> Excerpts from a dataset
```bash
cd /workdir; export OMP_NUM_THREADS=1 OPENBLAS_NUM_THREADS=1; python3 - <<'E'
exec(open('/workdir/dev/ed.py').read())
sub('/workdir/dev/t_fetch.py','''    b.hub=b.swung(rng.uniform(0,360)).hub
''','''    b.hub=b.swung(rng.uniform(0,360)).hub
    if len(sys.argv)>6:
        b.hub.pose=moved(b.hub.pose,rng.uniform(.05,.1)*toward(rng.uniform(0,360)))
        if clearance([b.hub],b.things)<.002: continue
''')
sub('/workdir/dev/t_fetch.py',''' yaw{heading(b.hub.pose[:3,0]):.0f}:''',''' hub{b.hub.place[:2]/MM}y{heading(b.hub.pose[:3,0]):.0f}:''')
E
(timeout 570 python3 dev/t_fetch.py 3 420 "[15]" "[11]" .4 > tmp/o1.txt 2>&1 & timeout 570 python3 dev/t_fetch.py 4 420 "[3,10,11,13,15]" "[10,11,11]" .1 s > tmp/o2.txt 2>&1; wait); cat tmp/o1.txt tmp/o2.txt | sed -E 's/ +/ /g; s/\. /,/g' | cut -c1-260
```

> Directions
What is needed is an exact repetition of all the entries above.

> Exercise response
```bash
cd /workdir; export OMP_NUM_THREADS=1 OPENBLAS_NUM_THREADS=1; python3 - <<'E'
exec(open('/workdir/dev/ed.py').read())
sub('/workdir/dev/t_fetch.py','''    b.hub=b.swung(rng.uniform(0,360)).hub
''','''    b.hub=b.swung(rng.uniform(0,360)).hub
    if len(sys.argv)>6:
        b.hub.pose=moved(b.hub.pose,rng.uniform(.05,.1)*toward(rng.uniform(0,360)))
        if clearance([b.hub],b.things)<.002: continue
''')
sub('/workdir/dev/t_fetch.py',''' yaw{heading(b.hub.pose[:3,0]):.0f}:''',''' hub{b.hub.place[:2]/MM}y{heading(b.hub.pose[:3,0]):.0f}:''')
E
(timeout 570 python3 dev/t_fetch.py 3 420 "[15]" "[11]" .4 > tmp/o1.txt 2>&1 & timeout 570 python3 dev/t_fetch.py 4 420 "[3,10,11,13,15]" "[10,11,11]" .1 s > tmp/o2.txt 2>&1; wait); cat tmp/o1.txt tmp/o2.txt | sed -E 's/ +/ /g; s/\. /,/g' | cut -c1-260
```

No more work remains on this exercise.